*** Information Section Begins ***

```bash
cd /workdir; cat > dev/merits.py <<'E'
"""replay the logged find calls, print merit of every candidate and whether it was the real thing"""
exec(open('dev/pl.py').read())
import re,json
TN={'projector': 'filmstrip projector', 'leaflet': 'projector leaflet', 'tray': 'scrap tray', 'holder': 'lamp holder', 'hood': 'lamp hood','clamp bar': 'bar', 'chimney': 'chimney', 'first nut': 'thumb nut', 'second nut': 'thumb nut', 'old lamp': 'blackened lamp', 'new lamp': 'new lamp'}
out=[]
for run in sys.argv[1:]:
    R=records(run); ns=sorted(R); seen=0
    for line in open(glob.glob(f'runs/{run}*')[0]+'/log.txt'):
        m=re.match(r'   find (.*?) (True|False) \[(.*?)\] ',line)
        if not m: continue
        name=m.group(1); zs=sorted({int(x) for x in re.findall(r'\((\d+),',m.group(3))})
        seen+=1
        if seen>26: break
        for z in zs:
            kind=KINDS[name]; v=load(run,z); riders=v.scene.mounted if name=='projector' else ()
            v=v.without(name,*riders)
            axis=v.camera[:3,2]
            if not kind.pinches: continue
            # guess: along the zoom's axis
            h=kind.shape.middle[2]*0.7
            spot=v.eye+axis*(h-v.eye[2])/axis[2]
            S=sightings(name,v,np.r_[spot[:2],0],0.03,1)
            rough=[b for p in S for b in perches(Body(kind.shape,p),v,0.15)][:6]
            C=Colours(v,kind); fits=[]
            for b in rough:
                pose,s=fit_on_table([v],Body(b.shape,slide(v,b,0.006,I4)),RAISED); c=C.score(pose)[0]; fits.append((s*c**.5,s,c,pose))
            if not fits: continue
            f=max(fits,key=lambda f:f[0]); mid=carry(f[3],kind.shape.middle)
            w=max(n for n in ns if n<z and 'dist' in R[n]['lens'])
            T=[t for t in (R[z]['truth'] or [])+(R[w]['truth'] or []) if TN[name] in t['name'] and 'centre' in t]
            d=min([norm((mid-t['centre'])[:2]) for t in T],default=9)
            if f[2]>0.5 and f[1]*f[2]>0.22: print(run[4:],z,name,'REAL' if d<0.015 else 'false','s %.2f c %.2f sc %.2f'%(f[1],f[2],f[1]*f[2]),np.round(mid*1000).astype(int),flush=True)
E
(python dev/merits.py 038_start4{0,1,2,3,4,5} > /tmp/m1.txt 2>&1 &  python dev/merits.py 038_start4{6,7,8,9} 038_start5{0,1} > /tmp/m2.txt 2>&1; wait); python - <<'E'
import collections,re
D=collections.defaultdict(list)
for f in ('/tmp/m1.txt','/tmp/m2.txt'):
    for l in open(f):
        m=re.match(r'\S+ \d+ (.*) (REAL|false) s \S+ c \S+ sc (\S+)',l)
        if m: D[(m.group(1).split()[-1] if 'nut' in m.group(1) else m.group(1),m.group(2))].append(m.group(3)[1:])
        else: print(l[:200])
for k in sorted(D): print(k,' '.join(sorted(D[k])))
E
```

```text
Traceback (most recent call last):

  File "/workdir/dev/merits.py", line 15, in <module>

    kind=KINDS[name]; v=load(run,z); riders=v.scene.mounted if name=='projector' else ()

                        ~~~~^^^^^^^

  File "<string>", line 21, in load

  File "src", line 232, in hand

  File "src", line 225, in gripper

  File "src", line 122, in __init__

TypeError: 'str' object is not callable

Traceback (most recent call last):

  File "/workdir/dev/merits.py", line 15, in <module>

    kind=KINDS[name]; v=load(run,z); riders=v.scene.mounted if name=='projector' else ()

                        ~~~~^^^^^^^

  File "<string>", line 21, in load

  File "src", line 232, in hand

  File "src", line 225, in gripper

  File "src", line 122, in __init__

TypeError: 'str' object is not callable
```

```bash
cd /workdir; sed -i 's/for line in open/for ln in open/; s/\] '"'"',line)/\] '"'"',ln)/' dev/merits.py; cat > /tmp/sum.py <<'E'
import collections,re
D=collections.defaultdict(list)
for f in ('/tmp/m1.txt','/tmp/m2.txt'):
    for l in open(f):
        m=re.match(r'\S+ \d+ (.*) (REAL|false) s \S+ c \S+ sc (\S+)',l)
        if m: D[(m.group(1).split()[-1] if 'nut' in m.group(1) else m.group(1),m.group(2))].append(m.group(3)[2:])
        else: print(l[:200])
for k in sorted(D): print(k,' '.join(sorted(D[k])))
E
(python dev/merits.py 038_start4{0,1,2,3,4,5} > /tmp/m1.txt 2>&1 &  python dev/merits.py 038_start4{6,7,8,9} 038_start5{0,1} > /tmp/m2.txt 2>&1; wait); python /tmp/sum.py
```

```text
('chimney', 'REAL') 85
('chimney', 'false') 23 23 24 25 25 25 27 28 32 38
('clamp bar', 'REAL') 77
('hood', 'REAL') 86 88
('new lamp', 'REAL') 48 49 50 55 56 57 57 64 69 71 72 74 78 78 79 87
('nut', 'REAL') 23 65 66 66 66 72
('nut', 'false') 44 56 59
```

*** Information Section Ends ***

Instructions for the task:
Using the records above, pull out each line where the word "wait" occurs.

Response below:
(python dev/merits.py 038_start4{0,1,2,3,4,5} > /tmp/m1.txt 2>&1 &  python dev/merits.py 038_start4{6,7,8,9} 038_start5{0,1} > /tmp/m2.txt 2>&1; wait); python - <<'E'
(python dev/merits.py 038_start4{0,1,2,3,4,5} > /tmp/m1.txt 2>&1 &  python dev/merits.py 038_start4{6,7,8,9} 038_start5{0,1} > /tmp/m2.txt 2>&1; wait); python /tmp/sum.py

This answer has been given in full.